Chapter Seventy #2

I couldn’t say if he saw the movement, or if someone simply cut him off in traffic, but Ritchie slammed on the brake, making the contents of my bag spill all over the seat and floor.

I was about to reach for my phone, fuck the consequences, when it slid up under the driver’s seat.

Damnit.

I felt the hysteria rise up, needing to tamp it back down. I couldn’t lose my cool. I had to stay focused. I could still get myself out of this.

I needed a weapon.

I had… perfume. Which would work in his eyes if he looked at me. There was a pen. Another eye-type weapon. Then… my keys.

My keys.

With the tracking device.

There was a slight sense of relief at seeing that, at knowing that, eventually, Brock was going to know where I was.
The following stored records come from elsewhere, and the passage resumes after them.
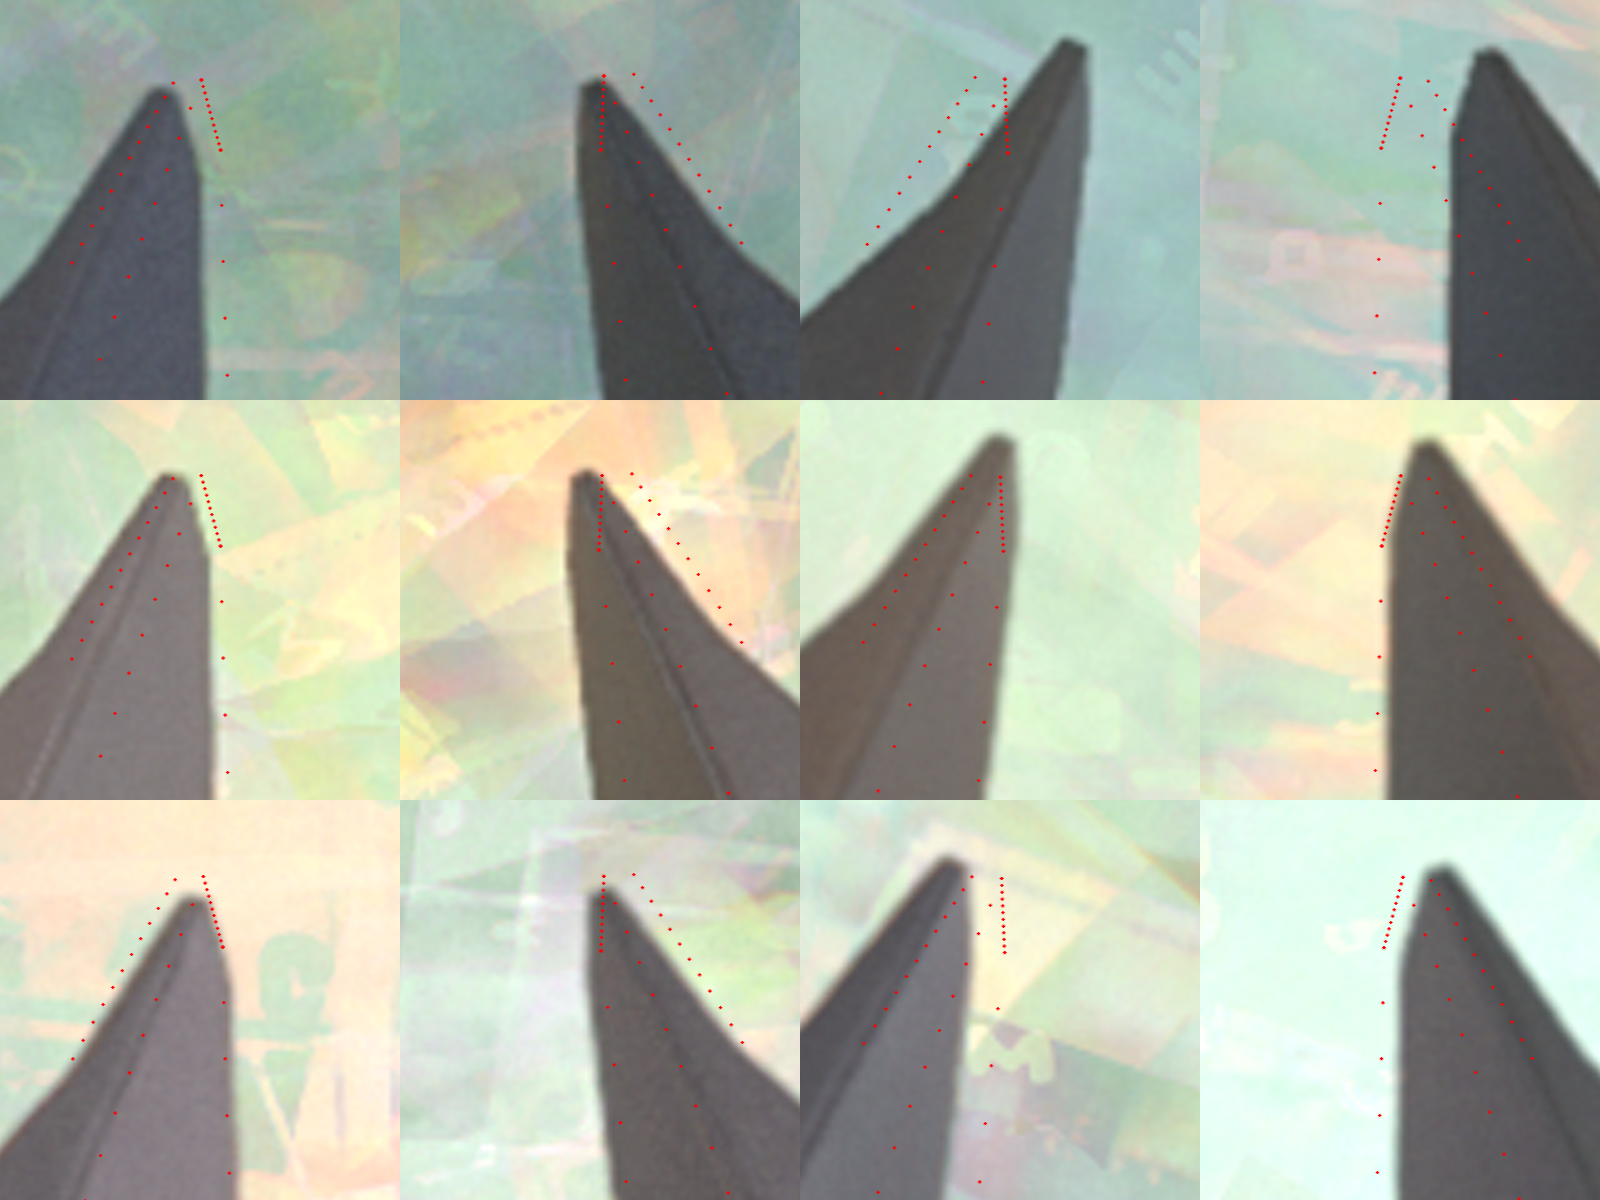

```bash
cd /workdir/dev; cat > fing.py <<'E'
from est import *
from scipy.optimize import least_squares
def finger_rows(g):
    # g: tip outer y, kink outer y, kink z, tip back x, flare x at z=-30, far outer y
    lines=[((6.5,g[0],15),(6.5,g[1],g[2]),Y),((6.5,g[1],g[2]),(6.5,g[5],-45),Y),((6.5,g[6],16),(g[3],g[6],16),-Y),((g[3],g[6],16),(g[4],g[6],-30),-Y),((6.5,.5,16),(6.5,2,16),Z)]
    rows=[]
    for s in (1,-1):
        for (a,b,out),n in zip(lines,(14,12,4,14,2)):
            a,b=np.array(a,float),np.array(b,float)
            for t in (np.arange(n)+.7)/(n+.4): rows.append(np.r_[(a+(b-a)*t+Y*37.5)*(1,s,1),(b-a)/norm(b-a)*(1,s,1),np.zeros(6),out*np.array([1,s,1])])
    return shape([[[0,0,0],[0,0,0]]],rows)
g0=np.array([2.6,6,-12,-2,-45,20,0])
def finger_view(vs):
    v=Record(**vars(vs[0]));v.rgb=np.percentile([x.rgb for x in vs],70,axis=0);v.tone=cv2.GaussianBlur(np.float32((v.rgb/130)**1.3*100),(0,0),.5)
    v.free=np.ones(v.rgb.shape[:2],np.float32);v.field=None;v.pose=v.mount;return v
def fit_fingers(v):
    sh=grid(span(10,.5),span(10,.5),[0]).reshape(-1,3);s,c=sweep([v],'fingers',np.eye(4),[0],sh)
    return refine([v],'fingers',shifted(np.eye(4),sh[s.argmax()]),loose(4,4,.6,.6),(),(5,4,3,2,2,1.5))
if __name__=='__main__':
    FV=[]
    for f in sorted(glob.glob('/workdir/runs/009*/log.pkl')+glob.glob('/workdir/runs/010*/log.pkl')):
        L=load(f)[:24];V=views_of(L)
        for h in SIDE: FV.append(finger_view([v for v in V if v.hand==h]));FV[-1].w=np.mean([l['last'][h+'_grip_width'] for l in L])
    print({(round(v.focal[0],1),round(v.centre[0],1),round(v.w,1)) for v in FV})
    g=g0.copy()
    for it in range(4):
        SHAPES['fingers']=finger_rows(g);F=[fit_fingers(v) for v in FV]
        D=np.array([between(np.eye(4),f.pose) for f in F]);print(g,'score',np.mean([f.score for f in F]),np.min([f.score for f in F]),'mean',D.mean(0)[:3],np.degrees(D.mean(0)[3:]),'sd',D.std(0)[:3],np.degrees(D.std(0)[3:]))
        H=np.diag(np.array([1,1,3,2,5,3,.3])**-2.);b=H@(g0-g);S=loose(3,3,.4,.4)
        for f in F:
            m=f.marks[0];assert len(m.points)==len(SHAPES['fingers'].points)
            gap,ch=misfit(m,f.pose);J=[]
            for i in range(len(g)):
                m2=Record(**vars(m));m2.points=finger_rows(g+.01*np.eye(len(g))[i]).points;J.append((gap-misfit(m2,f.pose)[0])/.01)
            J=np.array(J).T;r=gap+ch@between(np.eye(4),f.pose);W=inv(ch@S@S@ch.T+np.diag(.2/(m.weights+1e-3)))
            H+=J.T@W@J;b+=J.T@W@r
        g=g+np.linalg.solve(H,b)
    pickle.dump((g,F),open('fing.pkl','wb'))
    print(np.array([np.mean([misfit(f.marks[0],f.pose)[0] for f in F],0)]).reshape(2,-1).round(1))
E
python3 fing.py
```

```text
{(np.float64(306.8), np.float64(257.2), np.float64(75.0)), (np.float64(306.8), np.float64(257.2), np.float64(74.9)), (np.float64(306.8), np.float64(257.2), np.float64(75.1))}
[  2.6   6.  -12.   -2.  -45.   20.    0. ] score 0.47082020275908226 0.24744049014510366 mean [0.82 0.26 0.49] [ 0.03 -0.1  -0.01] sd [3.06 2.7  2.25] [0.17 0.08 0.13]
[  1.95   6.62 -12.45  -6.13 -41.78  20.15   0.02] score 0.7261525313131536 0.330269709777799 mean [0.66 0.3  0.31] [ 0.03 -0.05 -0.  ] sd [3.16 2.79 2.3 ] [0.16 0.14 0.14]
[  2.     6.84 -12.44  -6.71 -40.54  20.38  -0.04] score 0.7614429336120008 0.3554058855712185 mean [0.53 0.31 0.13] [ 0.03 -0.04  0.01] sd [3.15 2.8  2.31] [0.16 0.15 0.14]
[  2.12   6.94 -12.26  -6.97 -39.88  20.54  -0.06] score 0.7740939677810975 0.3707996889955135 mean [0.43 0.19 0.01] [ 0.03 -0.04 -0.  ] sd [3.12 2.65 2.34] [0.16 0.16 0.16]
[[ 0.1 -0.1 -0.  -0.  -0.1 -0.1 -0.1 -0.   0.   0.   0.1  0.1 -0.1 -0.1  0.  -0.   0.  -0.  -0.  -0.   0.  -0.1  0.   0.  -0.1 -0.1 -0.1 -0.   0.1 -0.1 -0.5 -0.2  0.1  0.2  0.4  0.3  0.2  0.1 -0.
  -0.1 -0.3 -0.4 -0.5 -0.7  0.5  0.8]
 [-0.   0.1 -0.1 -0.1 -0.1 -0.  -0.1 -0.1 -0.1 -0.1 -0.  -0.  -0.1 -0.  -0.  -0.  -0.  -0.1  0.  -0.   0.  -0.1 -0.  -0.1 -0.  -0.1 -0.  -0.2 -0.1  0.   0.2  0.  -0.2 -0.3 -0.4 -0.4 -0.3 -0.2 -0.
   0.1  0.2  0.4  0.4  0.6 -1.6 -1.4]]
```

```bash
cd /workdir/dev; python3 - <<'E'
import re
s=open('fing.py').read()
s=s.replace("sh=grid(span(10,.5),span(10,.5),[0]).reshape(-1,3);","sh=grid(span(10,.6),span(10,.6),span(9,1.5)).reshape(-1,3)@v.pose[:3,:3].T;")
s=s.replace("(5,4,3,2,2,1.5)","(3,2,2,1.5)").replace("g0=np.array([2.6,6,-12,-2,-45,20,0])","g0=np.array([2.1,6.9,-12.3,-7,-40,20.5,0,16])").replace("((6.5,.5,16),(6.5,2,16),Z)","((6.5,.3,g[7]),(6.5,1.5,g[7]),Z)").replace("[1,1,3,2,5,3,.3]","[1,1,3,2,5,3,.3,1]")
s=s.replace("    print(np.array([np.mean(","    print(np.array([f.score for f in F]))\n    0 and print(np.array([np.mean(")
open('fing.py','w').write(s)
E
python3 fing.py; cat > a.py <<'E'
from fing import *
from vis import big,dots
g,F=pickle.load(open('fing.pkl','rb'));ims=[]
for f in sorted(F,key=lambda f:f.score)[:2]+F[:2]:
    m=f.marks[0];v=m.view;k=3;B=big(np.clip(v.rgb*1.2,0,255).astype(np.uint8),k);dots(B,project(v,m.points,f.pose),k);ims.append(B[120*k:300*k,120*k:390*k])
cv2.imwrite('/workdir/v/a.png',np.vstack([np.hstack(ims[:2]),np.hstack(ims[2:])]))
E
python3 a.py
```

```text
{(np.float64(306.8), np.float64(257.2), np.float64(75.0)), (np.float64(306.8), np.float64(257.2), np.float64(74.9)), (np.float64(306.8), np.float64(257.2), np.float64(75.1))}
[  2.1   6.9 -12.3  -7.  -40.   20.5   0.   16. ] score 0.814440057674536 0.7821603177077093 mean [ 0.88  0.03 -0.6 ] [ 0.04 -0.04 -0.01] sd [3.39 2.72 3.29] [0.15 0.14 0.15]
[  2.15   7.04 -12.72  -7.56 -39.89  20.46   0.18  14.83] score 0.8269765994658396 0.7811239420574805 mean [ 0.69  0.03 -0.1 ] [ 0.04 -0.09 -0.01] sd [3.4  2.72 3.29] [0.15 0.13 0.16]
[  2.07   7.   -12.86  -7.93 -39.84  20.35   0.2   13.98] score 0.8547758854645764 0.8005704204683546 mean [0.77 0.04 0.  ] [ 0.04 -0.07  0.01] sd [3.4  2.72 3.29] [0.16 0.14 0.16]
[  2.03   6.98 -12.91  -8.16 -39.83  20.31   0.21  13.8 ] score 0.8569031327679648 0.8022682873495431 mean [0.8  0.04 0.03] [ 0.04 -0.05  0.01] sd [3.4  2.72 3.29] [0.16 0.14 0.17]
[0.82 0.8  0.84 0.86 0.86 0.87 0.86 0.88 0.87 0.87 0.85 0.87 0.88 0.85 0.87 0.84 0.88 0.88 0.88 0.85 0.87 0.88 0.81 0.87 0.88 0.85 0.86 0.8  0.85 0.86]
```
The problem was… I wanted to be alive when he found me.

So I had to try to get myself free.

Without a proper weapon, I did the only thing I could do.

I flew forward and wrapped my hands around his throat, pressing as hard as I could, since I had no idea where I was supposed to press to make him pass out.

Undeterred, Ritchie turned the car into a lot, and slammed on the brake.

Surely, that was what made my vision spin.

It didn’t quite explain why my head was starting to feel fuzzy, though. Why my heart, that should have been hammering with my anxiety and fear, seemed to be going slower and slower.

What was going on?

“How was that coffee, Miranda?” Ritchie asked as he pulled out of my suddenly weak hold.

I couldn’t stop it. My gaze flew back toward the coffee in the holder. The coffee I’d thought Mitchell had brought me, so I’d gone ahead and had several big sips.

He’d put something in my drink?

Had that been how he was able to get me lax enough to slit my wrist the last time? Had I opened the door because I’d known him, invited him in? Or had I left with him, gotten coffee with him? Perhaps under the guise of making amends?

I could have fallen for that.

Then, once he had me drugged, he could have easily overpowered me.

It would explain the alley too, right? If I’d left willingly with him. That would be a convenient place to shove me, to slice into me, then leave me to die.

A choked whimper escaped me as another wave of dizziness coursed through me, making nausea swirl through my belly and up my throat.

“You’re starting to feel it, aren’t you?

” Ritchie asked, smiling as he put the car into park and turned to look back at me.

“Don’t worry. I didn’t give you too much.

I want you to come back to me in a little while.

Once we get where we’re going,” he added, shooting me a smirk as I tried to move across the seat toward the door again, but my body wasn’t moving like it should have.

I was getting slow, clumsy, and, God, sleepy.

No.

I couldn’t sleep.

But there seemed to be no fighting it as the moments wore on.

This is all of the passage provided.